It’s Planting Season! Make a Home for Native Plants and Wildlife

Bumblebee pollinating flowers

As the rainy season comes upon us, now is the perfect time to start planting native plants. California native plants are adapted to Mediterranean dry and wet seasons, so now is the perfect time to put them into the ground. That way, they can get well-established over the fall and winter and ready to bloom in the spring.

Why Plant Native Plants?

Other than simply being better adapted to local climates, native plants are also host to more types of wildlife than non-native plants. As Doug Tallamy (co-founder of Homegrown National Park and author of Nature’s Best Hope) puts it, nature is a series of specialized relationships.

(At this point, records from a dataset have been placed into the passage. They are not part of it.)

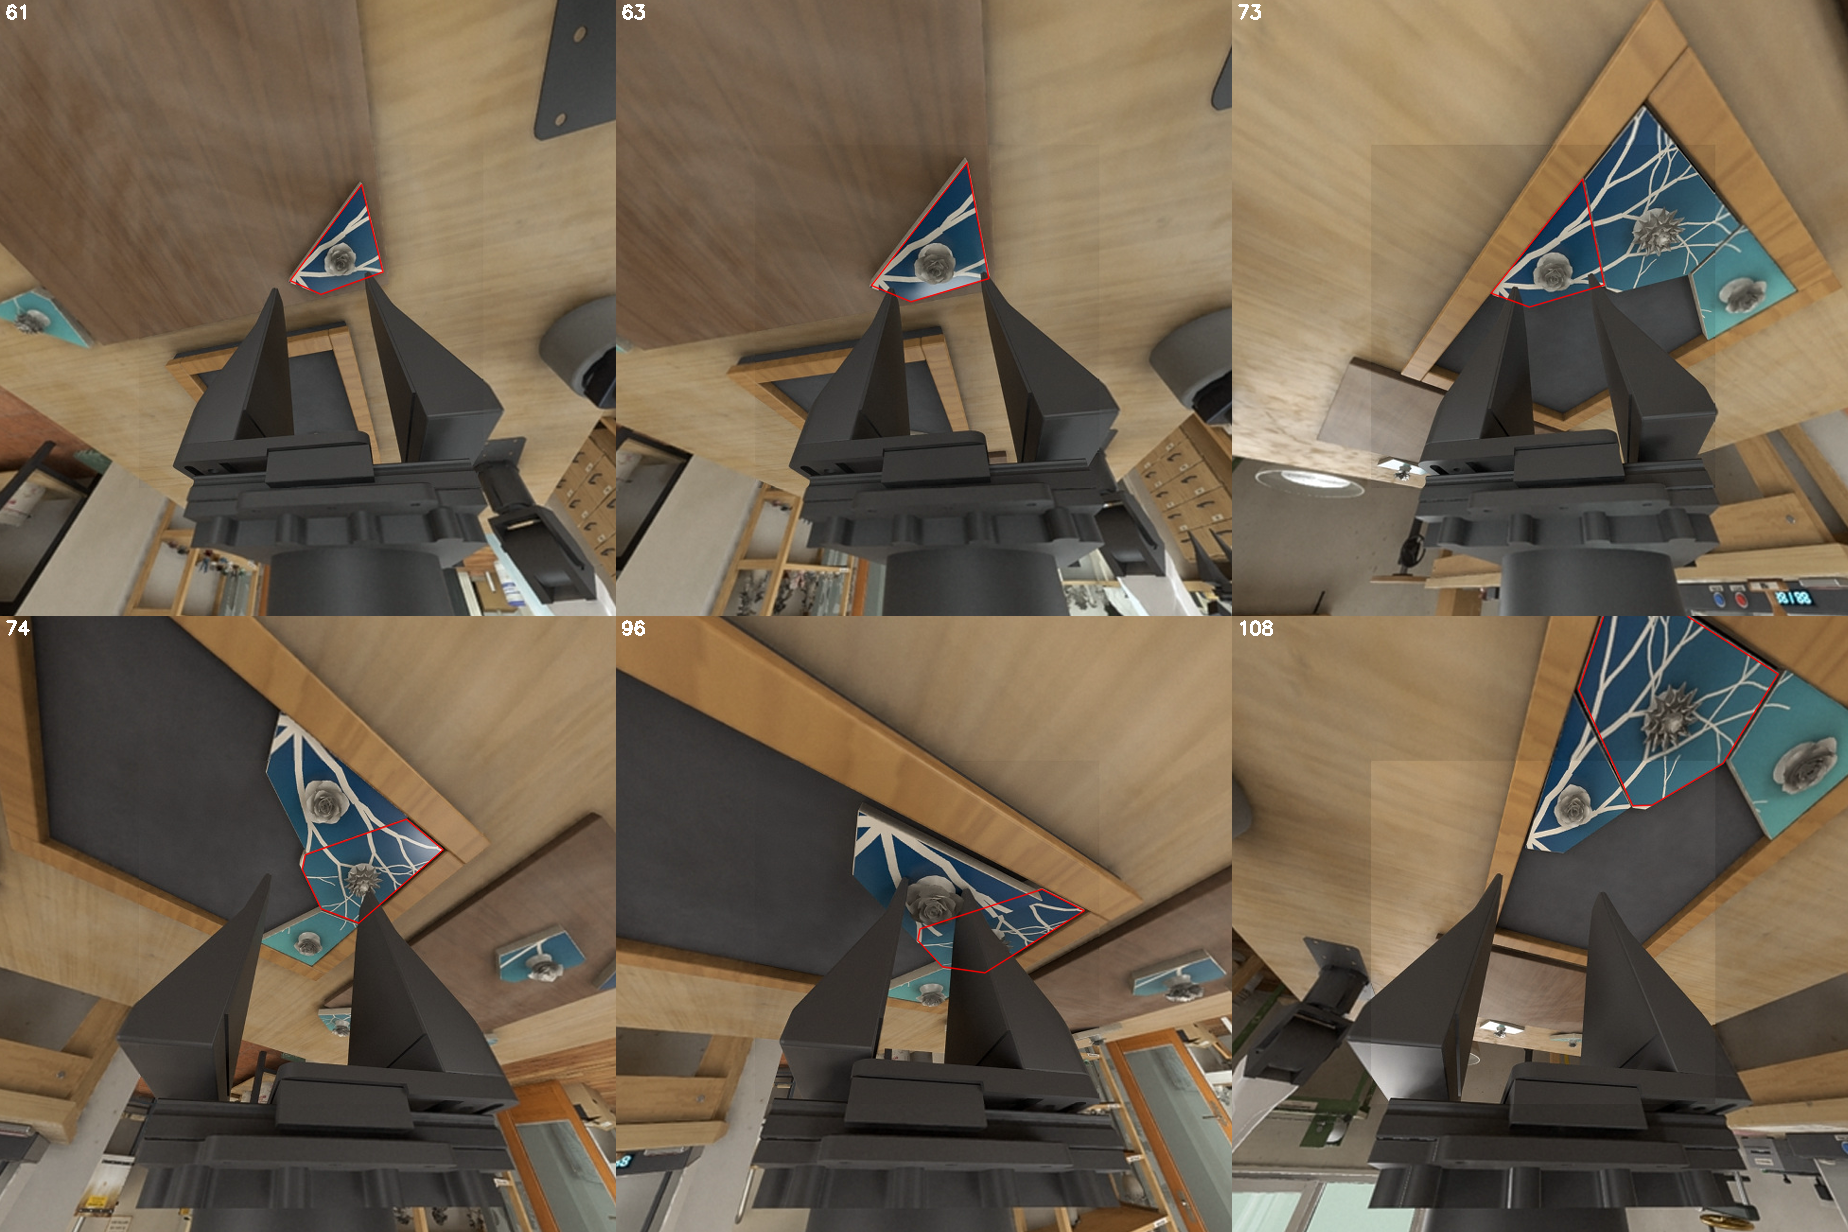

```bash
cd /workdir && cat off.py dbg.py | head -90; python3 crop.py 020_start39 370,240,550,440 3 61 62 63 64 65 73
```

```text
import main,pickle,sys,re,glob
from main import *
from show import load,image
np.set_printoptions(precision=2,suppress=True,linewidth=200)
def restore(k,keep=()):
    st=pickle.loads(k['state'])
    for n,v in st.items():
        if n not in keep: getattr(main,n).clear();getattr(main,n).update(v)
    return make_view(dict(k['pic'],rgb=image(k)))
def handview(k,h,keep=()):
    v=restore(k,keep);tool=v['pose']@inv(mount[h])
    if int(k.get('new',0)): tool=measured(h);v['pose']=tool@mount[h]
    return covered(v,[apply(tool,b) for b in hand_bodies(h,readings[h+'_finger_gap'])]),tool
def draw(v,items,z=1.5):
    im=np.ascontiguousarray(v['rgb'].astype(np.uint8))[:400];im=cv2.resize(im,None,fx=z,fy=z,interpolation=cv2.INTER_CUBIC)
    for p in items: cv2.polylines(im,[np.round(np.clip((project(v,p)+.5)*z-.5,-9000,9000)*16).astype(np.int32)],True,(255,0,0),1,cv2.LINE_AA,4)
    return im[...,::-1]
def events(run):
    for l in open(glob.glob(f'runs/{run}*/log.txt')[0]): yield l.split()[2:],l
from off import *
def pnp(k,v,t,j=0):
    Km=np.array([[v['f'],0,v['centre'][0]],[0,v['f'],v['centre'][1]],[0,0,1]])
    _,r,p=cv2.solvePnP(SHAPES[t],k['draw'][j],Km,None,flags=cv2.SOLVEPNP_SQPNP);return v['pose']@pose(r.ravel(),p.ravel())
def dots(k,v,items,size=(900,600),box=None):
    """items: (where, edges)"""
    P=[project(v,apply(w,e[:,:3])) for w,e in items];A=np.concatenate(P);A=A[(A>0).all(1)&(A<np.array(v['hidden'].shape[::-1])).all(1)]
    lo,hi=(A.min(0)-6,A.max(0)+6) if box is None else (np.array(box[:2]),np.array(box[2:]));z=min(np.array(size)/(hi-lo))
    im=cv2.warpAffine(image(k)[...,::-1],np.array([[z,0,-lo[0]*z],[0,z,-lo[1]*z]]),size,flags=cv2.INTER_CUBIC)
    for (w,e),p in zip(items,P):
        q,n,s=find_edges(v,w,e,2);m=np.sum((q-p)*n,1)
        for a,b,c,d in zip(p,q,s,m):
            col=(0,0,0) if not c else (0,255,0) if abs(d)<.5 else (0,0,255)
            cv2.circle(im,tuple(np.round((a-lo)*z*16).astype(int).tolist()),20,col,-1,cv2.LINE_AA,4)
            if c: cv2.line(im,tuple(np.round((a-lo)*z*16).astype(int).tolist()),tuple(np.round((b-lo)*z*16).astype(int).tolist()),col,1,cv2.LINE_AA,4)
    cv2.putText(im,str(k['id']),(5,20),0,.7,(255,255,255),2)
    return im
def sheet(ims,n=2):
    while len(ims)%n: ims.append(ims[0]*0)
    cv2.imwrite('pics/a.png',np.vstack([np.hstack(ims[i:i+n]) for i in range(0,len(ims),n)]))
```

Providing habitat for pollinators (bees, butterflies, moths, and other insects) in our yards, median strips, and other urban and suburban spaces is very important because we rely on pollinating insects for the majority of our food. Without pollinators, humans are in big trouble.

Relying on our parks to provide habitat for all of our wildlife doesn’t work either. Protected areas aren’t large enough. And, in some cases, they are too isolated from each other unless we connect them with habitat in human spaces that are in between.

Milkweed bugs and their larvae on a narrowleaf milkweed leaf

Milkweed bugs (Oncopeltus fasciatus) and their larvae use a narrowleaf milkweed plant (Asclepias fascicularis) for food. Photo by Brad Heckman.

Many insects have evolved to have specific host plants that they rely on for food and reproduction, and in turn, these insects pollinate the plants. These insects will not recognize non-native plants—ginkgo trees host exactly zero insects in the United States; they are beautiful but ecologically useless here.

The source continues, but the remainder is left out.